世の中の皆さんは、遺言・相続というと、それは金持ち、資産家のすることで自分は関係がないと考え ている人がほとんどではないでしょうか?

確かに、相続税を払うほどの資産がある人は、世の中の人々の5%程度の数だといわれております。 従って相続税もかからない程度の資産しか待たない自分には、それほど大仰に考える必要がないと思っておられるのです。

また、自分は家庭でも良き父であり、遺言などしなくても自分の家内と子供たちは他家がうらやむほど仲良くしているから、自分が死んだ後で、わずかな財産を巡って彼らが争いなどするはずがないと思っているのです。

しかし、それは大きな間違いです。
身近な例として私の知人のある円満な一家で、被相続人の親父さんがなくなった後、相続を巡って、特に子供兄弟が骨肉の争いになった例が多くみられます。

ひとつには、遺言がなかったために、相続財産の配分に関して、意見調整ができないケースが多くあります。

現金や預金なら明らかに金額が明確なので、まだしも配分がしやすいのですが、特に家・屋敷など不動産がある場合や所謂、僅かながらも書画・骨董など高価なお宝がある場合は、簡単ではありません。

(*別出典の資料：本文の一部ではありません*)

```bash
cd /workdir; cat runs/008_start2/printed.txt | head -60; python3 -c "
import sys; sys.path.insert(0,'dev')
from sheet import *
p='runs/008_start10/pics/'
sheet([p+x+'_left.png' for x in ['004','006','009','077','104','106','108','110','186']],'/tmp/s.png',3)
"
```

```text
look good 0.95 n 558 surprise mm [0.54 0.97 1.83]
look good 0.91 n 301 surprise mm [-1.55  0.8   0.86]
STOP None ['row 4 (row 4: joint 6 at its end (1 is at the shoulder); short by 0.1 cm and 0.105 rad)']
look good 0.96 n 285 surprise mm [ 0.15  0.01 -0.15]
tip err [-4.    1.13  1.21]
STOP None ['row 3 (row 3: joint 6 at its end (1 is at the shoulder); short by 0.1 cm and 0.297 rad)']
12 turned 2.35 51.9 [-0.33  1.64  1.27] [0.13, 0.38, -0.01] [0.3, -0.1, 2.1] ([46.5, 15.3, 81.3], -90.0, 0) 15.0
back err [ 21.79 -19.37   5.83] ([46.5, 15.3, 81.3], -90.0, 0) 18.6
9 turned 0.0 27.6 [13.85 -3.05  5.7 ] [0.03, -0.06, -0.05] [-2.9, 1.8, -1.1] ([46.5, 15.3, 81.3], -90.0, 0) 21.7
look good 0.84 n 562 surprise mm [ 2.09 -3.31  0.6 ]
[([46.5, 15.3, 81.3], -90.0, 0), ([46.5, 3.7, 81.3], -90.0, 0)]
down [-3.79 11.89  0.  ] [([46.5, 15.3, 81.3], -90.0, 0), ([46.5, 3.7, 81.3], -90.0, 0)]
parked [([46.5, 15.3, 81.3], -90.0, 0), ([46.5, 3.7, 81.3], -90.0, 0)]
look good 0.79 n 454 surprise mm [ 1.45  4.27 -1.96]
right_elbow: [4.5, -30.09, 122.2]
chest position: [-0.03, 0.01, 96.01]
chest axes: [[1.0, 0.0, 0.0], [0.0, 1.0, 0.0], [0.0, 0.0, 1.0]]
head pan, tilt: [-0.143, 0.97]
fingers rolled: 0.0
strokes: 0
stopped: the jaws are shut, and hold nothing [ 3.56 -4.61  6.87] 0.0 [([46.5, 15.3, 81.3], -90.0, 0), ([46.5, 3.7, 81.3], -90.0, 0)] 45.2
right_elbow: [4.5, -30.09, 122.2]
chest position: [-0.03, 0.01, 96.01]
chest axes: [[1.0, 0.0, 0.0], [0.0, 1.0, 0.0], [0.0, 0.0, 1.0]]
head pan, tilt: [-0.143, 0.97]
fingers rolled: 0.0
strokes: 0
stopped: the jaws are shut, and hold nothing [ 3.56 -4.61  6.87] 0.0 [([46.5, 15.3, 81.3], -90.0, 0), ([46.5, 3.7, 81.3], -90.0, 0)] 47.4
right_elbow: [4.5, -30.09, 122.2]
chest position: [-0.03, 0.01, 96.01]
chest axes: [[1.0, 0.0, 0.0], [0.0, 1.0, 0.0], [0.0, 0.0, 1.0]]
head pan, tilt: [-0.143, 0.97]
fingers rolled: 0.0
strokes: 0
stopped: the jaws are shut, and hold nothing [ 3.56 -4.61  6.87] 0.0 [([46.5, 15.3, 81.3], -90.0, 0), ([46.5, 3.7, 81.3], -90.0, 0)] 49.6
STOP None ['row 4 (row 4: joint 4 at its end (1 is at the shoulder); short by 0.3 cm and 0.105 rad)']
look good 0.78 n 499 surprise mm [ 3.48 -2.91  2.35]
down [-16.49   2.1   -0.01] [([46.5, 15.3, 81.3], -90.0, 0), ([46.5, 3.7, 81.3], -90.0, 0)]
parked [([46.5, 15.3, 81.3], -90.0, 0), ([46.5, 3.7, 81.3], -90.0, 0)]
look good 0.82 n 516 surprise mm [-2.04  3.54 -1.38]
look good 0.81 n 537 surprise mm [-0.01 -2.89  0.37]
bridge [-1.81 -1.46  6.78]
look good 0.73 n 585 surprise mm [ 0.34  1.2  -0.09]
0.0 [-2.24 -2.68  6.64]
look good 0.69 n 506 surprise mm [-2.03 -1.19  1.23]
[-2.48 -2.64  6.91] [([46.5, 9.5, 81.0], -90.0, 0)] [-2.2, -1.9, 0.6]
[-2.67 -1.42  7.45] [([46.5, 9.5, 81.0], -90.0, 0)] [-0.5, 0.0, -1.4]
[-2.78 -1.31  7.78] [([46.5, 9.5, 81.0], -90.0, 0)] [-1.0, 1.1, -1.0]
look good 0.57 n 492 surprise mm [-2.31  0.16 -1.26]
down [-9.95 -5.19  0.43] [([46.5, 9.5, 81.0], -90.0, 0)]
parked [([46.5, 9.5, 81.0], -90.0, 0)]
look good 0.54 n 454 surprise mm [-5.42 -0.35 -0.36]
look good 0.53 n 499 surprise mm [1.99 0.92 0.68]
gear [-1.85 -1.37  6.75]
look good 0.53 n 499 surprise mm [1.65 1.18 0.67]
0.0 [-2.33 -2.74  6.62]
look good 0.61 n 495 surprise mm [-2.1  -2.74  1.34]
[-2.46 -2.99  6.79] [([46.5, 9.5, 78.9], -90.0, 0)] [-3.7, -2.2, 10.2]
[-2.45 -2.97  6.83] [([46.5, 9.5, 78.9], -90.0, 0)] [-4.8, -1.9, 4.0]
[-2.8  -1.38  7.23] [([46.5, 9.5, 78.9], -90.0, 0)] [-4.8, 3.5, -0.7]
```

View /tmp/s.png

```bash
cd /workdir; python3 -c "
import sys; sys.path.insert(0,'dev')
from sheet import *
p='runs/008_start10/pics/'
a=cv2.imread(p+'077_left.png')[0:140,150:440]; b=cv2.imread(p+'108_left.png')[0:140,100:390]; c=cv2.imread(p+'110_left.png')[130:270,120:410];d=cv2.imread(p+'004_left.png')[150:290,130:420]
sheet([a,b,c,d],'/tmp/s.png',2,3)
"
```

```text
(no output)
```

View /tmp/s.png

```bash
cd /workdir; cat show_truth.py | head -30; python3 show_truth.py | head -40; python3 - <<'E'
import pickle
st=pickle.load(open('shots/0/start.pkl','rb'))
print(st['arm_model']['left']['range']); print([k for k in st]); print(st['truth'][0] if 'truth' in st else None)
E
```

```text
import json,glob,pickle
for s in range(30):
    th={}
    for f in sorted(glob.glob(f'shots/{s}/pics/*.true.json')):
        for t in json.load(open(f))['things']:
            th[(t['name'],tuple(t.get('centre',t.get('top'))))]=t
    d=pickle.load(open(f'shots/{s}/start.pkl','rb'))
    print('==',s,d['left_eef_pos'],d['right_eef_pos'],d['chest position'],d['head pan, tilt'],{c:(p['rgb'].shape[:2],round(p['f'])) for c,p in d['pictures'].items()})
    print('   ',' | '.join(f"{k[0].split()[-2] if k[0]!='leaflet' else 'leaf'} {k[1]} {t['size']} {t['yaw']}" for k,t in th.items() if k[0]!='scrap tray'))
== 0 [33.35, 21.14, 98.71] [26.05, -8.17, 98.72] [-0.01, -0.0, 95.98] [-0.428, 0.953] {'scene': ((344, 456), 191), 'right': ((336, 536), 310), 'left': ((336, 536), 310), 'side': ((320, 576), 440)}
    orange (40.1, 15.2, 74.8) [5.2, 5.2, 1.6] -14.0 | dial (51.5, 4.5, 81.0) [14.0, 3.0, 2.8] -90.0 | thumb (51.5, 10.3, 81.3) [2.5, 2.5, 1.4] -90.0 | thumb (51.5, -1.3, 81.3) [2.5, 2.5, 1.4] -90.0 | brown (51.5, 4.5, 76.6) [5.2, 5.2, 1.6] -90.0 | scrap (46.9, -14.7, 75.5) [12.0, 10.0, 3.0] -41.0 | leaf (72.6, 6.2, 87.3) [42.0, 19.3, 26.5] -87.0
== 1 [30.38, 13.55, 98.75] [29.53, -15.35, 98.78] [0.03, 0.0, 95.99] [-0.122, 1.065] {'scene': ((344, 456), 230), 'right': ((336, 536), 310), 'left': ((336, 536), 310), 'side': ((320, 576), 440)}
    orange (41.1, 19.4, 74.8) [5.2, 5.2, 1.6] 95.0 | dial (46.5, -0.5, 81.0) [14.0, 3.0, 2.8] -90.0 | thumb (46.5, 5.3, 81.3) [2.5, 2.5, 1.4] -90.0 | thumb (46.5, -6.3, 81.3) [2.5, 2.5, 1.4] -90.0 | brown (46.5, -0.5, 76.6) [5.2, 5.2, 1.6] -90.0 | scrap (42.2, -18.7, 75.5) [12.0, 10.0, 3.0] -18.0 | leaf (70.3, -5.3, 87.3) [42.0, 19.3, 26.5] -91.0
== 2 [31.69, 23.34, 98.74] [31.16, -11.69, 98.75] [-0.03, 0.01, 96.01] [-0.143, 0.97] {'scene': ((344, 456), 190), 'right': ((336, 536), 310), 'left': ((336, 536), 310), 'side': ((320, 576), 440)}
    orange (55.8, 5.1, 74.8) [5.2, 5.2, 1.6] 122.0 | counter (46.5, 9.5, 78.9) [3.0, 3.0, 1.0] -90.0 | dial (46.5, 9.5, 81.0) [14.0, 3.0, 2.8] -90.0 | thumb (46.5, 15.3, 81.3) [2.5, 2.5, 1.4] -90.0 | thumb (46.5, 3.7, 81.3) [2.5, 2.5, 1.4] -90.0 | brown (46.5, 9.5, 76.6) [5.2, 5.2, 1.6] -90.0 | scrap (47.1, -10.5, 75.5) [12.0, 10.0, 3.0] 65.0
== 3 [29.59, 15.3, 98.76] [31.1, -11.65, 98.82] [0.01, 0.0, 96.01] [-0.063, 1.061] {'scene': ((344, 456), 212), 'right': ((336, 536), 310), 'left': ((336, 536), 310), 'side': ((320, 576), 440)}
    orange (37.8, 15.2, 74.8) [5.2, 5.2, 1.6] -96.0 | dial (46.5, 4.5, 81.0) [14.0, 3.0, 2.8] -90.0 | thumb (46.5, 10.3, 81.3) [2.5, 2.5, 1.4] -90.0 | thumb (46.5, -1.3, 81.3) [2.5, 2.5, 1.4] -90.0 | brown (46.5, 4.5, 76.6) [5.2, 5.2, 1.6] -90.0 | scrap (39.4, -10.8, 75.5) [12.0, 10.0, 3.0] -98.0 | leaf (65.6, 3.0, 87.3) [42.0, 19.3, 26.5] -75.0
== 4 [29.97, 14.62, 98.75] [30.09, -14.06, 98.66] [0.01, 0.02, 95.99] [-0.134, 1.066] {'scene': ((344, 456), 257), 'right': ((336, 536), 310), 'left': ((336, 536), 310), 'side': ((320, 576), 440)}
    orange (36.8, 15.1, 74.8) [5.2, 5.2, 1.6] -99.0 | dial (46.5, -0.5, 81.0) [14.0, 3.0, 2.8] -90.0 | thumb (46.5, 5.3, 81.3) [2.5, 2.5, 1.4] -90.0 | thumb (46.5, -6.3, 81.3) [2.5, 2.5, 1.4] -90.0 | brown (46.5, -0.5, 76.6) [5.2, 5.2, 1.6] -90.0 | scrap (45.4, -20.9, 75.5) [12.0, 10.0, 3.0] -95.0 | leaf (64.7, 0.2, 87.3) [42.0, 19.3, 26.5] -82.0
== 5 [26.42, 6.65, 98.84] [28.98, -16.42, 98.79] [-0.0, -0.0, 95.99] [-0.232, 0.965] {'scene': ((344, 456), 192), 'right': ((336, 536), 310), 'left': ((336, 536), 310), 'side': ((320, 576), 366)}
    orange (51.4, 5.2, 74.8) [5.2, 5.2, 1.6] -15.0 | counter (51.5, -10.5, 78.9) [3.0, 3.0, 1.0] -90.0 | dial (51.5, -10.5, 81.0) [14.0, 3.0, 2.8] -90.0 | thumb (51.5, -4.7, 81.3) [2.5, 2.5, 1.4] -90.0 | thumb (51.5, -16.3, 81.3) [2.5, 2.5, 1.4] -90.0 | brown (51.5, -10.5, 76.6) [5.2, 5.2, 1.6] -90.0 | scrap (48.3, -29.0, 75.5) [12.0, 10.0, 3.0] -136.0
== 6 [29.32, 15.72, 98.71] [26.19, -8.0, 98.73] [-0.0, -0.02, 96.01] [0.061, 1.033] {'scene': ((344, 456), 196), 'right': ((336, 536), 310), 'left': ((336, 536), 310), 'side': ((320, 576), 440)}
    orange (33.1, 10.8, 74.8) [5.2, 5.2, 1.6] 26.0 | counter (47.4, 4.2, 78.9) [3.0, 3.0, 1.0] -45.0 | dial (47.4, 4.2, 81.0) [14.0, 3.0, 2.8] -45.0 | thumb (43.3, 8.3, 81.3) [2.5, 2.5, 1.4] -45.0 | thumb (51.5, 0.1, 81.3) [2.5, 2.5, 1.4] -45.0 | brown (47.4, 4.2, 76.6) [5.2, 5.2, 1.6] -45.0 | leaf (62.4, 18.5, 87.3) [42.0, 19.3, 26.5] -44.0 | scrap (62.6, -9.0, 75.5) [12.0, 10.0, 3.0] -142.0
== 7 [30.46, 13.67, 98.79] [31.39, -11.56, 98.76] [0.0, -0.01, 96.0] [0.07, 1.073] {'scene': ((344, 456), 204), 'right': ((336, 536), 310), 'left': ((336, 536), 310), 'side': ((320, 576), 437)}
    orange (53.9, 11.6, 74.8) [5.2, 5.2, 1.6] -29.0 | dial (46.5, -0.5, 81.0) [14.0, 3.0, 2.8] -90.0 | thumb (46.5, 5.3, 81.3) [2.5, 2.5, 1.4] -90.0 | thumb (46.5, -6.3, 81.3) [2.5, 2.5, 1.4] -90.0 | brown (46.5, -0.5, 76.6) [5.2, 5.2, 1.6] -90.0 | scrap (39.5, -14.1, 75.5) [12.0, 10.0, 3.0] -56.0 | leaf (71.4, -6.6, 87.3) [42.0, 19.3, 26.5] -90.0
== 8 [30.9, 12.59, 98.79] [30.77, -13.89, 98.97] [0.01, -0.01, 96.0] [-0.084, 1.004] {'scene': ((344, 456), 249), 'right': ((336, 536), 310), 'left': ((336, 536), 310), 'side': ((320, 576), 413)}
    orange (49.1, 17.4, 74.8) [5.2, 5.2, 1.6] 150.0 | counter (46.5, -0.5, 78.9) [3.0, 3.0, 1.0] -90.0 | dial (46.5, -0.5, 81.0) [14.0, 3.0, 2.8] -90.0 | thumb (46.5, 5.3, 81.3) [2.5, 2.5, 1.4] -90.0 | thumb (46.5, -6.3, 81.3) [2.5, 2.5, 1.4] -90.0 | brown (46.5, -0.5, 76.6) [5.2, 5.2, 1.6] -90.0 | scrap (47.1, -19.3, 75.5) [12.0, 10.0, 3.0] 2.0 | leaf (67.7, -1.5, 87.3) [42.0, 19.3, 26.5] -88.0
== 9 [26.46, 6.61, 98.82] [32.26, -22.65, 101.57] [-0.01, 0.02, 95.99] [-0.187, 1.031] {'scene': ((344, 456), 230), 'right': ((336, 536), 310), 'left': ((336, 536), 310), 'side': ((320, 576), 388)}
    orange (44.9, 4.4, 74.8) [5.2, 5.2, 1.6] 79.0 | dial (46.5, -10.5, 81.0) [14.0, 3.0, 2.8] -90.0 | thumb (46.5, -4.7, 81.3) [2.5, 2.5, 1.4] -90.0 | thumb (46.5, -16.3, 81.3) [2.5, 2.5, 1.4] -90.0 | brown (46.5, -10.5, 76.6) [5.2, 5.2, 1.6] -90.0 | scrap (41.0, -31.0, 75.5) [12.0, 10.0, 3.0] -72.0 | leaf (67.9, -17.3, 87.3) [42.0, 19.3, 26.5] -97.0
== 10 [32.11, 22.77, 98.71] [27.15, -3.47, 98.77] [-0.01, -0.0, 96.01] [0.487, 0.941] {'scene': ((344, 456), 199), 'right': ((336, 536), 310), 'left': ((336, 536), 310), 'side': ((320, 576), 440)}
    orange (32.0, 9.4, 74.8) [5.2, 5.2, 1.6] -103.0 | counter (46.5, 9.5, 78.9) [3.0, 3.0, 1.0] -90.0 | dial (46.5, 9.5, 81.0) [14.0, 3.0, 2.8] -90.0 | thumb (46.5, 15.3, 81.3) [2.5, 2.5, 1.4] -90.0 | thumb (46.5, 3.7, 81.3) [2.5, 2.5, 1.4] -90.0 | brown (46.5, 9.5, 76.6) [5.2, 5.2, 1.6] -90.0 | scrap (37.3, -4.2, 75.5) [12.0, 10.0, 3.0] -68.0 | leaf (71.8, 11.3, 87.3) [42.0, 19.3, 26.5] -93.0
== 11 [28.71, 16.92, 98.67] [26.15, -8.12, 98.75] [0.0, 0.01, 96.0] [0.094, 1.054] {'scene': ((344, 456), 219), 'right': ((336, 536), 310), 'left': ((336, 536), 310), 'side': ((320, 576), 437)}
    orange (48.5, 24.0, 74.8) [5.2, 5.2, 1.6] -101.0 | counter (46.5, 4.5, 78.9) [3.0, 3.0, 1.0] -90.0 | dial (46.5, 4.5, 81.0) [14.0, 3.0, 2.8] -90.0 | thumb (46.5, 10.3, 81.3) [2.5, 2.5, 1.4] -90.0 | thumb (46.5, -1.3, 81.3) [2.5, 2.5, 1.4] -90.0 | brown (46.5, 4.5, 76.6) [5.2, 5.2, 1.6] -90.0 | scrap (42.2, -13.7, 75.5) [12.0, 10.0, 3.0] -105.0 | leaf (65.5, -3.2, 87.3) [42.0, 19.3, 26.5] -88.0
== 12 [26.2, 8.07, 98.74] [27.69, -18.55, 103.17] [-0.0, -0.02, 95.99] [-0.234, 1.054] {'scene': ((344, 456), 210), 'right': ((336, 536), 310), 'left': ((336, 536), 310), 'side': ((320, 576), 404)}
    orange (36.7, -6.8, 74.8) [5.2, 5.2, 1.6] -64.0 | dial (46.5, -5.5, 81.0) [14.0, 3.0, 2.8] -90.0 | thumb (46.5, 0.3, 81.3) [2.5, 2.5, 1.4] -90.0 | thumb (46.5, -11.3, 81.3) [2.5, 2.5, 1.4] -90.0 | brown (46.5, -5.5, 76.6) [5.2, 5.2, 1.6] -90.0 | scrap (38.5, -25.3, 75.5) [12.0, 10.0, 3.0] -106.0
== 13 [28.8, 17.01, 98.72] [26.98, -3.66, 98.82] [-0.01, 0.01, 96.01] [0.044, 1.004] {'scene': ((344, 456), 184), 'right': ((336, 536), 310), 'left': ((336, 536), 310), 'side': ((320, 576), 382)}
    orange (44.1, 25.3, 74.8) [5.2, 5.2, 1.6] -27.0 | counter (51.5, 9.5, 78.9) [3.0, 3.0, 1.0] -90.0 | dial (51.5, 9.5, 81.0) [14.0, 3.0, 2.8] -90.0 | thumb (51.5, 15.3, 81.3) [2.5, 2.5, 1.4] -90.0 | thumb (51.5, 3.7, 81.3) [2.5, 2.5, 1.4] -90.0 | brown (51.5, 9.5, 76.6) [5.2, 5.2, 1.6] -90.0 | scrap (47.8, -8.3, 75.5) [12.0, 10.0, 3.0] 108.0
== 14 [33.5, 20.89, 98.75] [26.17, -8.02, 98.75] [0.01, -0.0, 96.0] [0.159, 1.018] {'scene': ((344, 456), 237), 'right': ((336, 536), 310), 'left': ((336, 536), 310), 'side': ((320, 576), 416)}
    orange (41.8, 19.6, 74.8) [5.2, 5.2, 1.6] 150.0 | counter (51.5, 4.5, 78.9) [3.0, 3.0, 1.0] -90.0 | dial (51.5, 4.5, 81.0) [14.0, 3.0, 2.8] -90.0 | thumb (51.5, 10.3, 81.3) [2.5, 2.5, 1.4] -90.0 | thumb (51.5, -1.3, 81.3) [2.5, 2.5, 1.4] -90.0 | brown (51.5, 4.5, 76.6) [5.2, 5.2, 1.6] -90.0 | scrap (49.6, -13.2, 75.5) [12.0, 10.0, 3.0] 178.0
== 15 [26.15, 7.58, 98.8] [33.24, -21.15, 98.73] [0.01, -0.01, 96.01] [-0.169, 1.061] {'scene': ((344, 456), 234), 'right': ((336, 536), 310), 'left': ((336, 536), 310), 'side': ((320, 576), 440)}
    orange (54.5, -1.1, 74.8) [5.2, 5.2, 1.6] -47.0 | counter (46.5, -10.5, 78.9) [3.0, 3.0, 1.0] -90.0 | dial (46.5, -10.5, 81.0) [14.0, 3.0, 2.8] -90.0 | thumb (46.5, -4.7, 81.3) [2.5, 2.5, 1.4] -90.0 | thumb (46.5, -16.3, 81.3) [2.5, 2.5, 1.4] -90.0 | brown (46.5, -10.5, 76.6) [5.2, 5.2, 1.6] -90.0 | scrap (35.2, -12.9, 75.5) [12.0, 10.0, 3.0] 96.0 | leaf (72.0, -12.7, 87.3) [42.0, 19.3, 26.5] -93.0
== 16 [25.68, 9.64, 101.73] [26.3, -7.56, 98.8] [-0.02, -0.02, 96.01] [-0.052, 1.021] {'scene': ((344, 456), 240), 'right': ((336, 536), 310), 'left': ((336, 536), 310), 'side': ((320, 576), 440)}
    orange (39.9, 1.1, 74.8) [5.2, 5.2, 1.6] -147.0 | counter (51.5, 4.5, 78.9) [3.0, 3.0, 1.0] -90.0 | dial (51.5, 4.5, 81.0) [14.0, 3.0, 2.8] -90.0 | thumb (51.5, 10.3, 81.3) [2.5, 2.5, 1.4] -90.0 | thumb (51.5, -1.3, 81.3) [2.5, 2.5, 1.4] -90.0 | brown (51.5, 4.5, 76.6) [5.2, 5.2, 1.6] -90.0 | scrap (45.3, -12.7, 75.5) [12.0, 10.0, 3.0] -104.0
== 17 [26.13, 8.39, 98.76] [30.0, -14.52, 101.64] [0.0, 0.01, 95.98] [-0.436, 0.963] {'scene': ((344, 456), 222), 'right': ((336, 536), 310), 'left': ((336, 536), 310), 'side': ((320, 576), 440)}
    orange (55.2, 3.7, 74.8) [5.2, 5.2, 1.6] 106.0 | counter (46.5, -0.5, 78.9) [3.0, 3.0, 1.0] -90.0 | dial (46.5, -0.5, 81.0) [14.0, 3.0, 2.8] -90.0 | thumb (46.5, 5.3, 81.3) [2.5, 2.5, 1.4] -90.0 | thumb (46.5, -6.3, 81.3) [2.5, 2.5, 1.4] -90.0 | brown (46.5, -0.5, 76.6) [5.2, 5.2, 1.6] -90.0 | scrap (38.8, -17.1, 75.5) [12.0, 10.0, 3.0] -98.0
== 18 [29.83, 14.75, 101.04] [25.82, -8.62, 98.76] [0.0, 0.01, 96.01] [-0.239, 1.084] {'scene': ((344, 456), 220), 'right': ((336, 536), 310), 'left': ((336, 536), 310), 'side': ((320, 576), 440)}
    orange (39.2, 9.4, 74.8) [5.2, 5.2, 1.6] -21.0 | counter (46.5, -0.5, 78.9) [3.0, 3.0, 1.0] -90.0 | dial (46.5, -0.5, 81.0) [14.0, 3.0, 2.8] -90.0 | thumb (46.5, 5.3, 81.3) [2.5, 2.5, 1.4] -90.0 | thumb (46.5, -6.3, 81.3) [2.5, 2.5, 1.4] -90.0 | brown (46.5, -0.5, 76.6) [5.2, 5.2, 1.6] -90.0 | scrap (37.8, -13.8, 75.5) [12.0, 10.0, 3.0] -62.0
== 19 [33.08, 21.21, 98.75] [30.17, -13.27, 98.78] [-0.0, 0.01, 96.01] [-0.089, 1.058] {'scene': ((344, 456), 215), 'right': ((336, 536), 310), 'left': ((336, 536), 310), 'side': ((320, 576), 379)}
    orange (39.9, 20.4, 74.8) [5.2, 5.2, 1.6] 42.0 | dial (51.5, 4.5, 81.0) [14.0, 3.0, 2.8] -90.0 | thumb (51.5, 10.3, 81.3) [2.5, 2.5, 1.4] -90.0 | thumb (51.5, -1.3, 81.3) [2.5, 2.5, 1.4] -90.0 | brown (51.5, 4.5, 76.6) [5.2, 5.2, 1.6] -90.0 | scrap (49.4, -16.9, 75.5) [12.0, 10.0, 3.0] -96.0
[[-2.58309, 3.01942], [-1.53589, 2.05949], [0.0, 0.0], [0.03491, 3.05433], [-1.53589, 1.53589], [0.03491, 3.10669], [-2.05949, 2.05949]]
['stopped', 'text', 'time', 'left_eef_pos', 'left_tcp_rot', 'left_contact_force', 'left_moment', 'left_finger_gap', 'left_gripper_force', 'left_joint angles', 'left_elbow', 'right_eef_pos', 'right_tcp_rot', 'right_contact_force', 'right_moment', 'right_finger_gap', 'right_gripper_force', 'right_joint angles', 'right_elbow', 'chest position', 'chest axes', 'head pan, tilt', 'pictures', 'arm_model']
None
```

家・屋敷を例えにとると、売り払いお金に換えてそれを相続人で分けるなら良いのですが、長男夫婦がそこに居住しており、売ってまで他に移り住む意思がなく、居住に固執する場合には、財産の所属と配分を 一体どうするかの話し合いがはなはだ難しくなるのです。

息子さん達がいくら仲が良くても、その奥さん方の仲が悪ければ、ことは簡単には参りません。「相続」がまさに「争続」になってしまう所以です。

また、亡くなったお父さんが、お母さんと一緒になる前に、離婚暦が有り、誰も知らないものの、離婚した女性との間にひよっとして子供さんが存在する場合もあります。 後々のトラブルを避けるために、これらも念のため調べることが必要です。

さらに、貴方が相続人の一人である場合、お父さんが亡くなって一族で葬儀を済ました後、幸いにお父さんの遺言が出てきたとしましょう。 それを今後どのようにしたらよいのか、兄弟でその扱い方について戸惑う場合がおありになるでしょう。

今まで私が述べてきたことは、要は、遺産の多寡にかかわらず、被相続人が生前にきちんとした手当てをしておかないと残された人々がほとほと困ることになるということです。そして一方、相続人は、その対応をうまくしないと必要以上に難儀がふりかかってしまうということなのです。

以上は、相続に関する課題のほんの一部分です。 多くの方が捉えている「相続」への認識を今ひとつ改めて頂くことを願ってやみません。